The Spanish poet and philosopher Solomon Bonafed (died after 1445) is distressed by his world gone awry; this is a period of mass defection to Catholicism and Bonafed finds it difficult to integrate that "scholars who were precious beyond words, who girded themselves with valor... now are gone."

The defection of many of his friends to Christianity, the deterioration of the Jewish community, combined with his own suffering and that of the Jewish people, filled him with a sense of futility which is expressed in his personal poetry. Bonafed excelled in satirical verse, and developed many enemies, perhaps because he tended to settle accounts in his biting poems and epigrams. He engaged in bitter polemics with his opponents, and in old age was forced to flee to the town of Belchite, where he wrote a scathing satire in rhymed prose against the notables of Saragossa. His compositions include outspoken love lyrics, philosophical poems and reshuyot (a type of liturgical poem), some of which are set to Spanish melodies. Although Bonafed mocked the excessively severe rabbinical rulings and many prevalent superstitious customs, he remained strictly observant and zealous for the Jewish faith.

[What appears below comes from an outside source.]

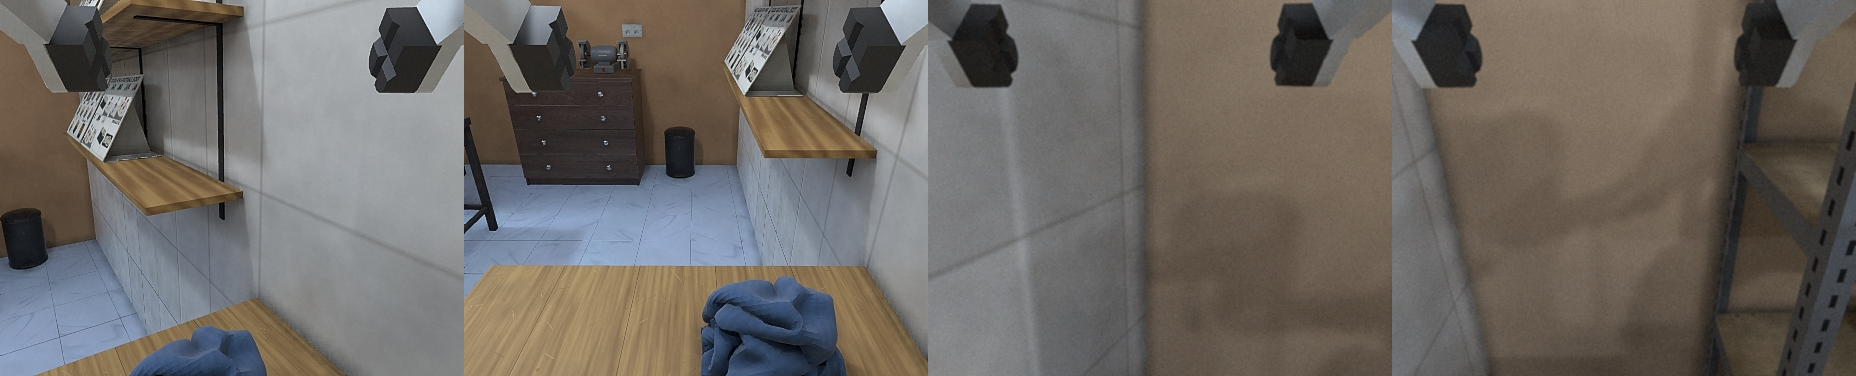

It has been suggested that the Hebrew poem "See how horses" (translated "Topsy-Turvy") was written to a friend who had lost his fortune. Bonafed describes a world in which people are valued for their money rather than their wisdom, where self-pride makes "the tailor deem himself a giant-killer" and where "the weaver think his loom a lyre." His response to this topsy-turvy world is in an affirmation of love and friendship.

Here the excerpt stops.